En el panorama arquitectónico de Mérida en 2025, pocos proyectos han generado una conversación tan sugerente como la restauración de Mansión Xodó. Lejos de seguir la estética dominante que hoy define buena parte del centro histórico, esta intervención propone algo menos predecible y mucho más estimulante: entender la restauración como un ejercicio de diálogo curatorial con el pasado.

Al frente del proyecto está la arquitecta Guiomar Peniche, fundadora de Utópica Estudio, quien decidió no imponer una narrativa única sobre una casa marcada por capas, excesos y contradicciones. El encargo inicial apuntaba a una intervención discreta, casi cosmética. Sin embargo, al explorar la residencia, el equipo se encontró con una suerte de gabinete de curiosidades doméstico: referencias globales que iban desde mobiliario escandinavo y piezas de inspiración hindú hasta un dormitorio temático inspirado en La Sirenita.

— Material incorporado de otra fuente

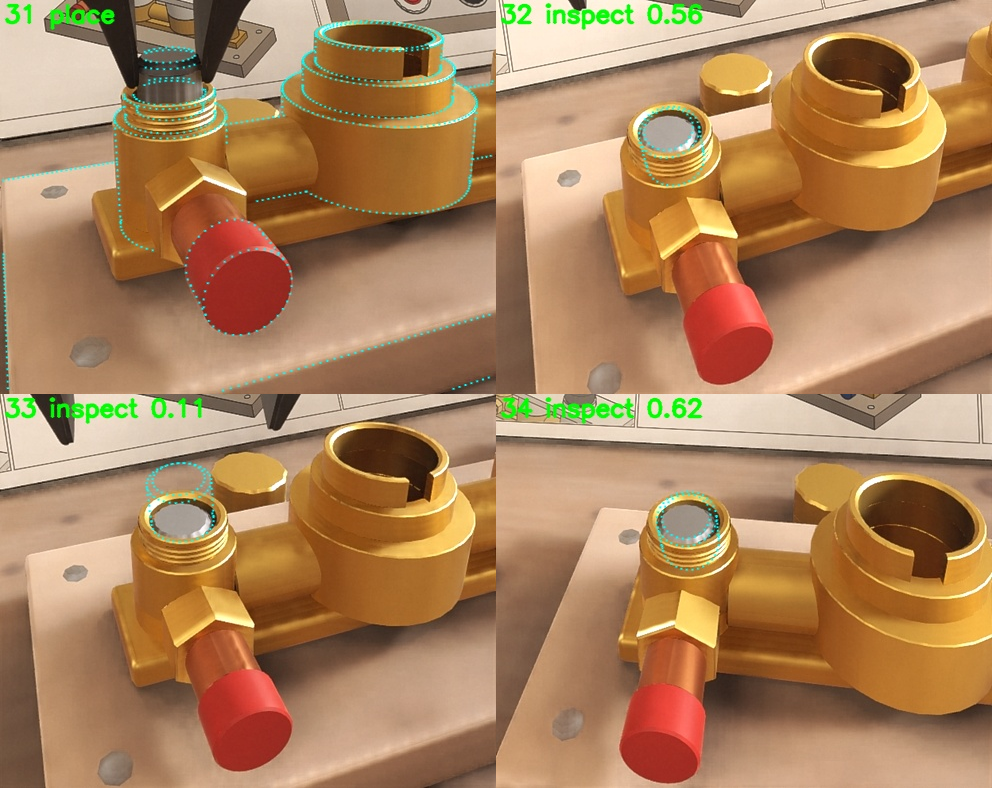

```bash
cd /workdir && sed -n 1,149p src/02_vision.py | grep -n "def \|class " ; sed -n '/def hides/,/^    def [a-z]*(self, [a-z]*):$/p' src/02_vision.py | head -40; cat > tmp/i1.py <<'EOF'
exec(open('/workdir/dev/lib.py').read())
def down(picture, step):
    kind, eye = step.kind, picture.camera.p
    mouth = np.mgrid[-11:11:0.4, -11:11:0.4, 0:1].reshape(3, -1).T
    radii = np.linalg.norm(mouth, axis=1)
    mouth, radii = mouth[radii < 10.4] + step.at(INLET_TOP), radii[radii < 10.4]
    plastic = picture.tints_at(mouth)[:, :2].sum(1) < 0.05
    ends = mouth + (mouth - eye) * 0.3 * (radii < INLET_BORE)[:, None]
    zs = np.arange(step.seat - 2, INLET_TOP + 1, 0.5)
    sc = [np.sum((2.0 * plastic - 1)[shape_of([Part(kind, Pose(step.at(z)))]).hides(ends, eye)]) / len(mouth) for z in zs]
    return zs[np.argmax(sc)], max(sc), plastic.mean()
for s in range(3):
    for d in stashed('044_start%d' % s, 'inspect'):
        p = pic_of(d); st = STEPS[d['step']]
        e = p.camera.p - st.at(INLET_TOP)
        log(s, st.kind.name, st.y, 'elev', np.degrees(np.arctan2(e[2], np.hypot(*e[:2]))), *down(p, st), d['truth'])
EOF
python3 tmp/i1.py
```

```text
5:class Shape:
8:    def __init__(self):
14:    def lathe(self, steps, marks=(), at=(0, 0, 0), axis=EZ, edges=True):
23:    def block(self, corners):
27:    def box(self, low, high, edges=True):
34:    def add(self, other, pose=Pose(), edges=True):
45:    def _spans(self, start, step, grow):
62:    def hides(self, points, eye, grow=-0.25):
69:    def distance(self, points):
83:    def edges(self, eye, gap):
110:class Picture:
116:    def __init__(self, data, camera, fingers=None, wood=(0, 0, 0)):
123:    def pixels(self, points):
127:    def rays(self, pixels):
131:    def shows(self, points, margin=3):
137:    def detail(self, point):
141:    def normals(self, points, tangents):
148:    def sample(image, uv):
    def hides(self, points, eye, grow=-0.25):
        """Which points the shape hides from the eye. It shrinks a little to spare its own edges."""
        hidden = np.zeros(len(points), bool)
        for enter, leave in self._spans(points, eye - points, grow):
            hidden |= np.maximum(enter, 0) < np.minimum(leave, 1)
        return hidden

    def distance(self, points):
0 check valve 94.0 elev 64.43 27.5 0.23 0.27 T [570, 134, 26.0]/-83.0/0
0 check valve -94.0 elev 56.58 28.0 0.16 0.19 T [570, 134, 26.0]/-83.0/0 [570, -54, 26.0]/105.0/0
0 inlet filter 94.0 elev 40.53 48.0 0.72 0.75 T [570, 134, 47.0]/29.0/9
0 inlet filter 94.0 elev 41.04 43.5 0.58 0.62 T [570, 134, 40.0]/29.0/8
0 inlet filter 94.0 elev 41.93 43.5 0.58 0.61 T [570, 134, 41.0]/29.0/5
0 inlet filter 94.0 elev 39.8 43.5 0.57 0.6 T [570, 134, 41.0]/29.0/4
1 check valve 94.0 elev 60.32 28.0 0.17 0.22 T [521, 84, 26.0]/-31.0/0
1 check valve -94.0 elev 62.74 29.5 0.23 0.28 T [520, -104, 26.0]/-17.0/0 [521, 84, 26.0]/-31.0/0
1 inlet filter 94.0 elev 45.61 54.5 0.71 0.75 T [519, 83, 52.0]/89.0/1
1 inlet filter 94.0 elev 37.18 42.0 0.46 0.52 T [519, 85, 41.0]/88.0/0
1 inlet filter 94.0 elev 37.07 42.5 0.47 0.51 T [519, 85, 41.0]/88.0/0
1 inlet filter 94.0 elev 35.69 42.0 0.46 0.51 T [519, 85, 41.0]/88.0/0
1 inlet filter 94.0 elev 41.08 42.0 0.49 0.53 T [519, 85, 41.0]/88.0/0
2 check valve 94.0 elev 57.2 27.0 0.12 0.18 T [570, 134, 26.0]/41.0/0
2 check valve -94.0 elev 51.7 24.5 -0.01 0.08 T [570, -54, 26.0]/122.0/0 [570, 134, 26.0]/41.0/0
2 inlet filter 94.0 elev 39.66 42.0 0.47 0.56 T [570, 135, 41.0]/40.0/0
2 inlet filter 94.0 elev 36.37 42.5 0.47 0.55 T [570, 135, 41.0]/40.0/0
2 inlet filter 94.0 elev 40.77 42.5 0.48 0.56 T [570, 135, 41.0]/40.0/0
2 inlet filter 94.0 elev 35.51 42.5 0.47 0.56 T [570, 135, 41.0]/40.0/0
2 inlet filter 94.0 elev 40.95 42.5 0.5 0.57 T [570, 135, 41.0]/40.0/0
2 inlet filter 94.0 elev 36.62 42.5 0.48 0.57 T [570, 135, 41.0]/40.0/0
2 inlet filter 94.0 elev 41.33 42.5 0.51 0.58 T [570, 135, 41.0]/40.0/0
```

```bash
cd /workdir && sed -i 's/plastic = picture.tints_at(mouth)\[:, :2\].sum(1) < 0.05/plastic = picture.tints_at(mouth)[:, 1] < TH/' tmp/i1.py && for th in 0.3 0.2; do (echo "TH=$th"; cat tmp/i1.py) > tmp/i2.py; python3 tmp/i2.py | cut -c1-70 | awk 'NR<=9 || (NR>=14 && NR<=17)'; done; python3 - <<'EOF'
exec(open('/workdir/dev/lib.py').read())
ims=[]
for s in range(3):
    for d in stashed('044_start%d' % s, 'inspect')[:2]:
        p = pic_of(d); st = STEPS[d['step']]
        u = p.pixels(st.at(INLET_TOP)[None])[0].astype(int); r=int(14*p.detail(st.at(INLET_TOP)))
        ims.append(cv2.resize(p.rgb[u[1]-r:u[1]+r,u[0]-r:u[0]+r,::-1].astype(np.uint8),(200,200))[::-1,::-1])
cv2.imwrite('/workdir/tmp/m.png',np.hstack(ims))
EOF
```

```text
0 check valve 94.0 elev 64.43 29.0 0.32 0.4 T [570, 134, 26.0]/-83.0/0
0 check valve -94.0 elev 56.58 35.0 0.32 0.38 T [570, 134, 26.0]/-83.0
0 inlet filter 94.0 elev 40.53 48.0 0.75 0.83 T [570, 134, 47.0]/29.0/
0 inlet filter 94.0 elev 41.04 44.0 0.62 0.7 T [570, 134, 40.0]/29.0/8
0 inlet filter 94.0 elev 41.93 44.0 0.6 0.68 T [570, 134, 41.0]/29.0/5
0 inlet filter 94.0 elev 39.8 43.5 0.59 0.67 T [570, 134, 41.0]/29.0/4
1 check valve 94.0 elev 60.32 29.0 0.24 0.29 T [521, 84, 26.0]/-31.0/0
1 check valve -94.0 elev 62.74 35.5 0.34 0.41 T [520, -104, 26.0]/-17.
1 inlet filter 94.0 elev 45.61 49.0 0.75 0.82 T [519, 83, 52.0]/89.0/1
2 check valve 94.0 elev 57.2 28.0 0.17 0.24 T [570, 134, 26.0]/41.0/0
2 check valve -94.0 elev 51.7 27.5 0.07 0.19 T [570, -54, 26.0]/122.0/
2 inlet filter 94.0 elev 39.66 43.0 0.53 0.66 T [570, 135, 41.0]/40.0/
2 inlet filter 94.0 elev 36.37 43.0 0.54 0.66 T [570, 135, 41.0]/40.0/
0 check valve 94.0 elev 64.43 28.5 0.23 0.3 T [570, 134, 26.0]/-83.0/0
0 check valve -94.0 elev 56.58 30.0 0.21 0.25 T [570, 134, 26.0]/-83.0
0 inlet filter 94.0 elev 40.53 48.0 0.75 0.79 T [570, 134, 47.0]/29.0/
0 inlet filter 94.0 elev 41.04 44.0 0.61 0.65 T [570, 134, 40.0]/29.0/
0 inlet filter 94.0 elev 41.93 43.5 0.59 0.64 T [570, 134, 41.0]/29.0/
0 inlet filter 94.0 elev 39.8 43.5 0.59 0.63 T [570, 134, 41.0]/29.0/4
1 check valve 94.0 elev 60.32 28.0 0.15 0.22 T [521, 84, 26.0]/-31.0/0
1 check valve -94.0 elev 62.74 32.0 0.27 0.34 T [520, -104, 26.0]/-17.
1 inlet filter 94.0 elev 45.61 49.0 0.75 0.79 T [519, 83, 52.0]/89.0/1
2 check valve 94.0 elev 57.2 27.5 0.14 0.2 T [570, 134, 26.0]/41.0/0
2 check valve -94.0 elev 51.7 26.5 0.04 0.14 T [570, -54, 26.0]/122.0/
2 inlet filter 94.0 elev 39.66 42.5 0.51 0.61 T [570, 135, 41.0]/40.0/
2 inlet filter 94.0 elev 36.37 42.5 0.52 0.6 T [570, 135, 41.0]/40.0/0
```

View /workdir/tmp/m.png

Contra la fórmula yucateca

El camino fácil habría sido borrar esa acumulación de historias y aplicar la fórmula probada del diseño yucateco contemporáneo: chukum, textiles neutros y pisos de pasta perfectamente alineados con la tendencia. Una solución elegante, sí, pero también una renuncia a la identidad singular del lugar.

Peniche optó por una ruta distinta. En lugar de neutralizar el pasado, decidió amplificarlo y reinterpretarlo. El eclecticismo no se corrigió; se convirtió en el eje conceptual del proyecto. La restauración fue profunda y estructural: desde el levantamiento de pisos hasta la reconfiguración total de la cocina, que fue trasladada al frente de la casa para redefinir la experiencia espacial. Los exteriores también se transformaron, en especial la piscina, que dejó atrás su estética de balneario para asumir la serenidad de un claustro sevillano.

Del exceso literal a la abstracción

Uno de los gestos más reveladores del proyecto fue no demoler los elementos más excéntricos, sino traducirlos. El antiguo dormitorio temático fue resignificado como una suite de inspiración selvática, donde la referencia ya no es literal, sino conceptual. Esta lógica atraviesa toda la casa: los conceptos preexistentes se depuran y se elevan hacia una abstracción sofisticada, sin negar su origen.

La arquitectura original funciona ahora como un gran escenario cuidadosamente curado. Los techos de seis metros, las bóvedas y la mampostería expuesta dialogan con nuevas capas simbólicas. En el zaguán, una réplica histórica de la Estela de Quiriguá convive con un speakeasy oculto tras una biblioteca. La cava subterránea mantiene su solemnidad mientras se integra a una colección de arte contemporáneo que incluye obras de Pedro Reyes, Gonzalo Lebrija y Dr. Lakra.

Cada habitación propone una lectura distinta, inspirada en imaginarios globales que van de lo japonés a lo helénico, sin caer en la cita literal ni en el pastiche.

Habitar la historia sin domesticarla

Mansión Xodó se posiciona así como uno de los proyectos más relevantes del año en Mérida, no por su apego a la tendencia, sino por su capacidad de cuestionarla. Su valor radica en demostrar que la restauración arquitectónica puede ser un acto crítico, capaz de dialogar con la historia sin borrarla ni convertirla en decorado.

Más que una casa restaurada, el proyecto propone una forma de habitar el pasado con conciencia curatorial. Una arquitectura que no busca ser neutra, sino significativa. En tiempos de homogeneización estética, esa decisión resulta no solo disruptiva, sino profundamente necesaria.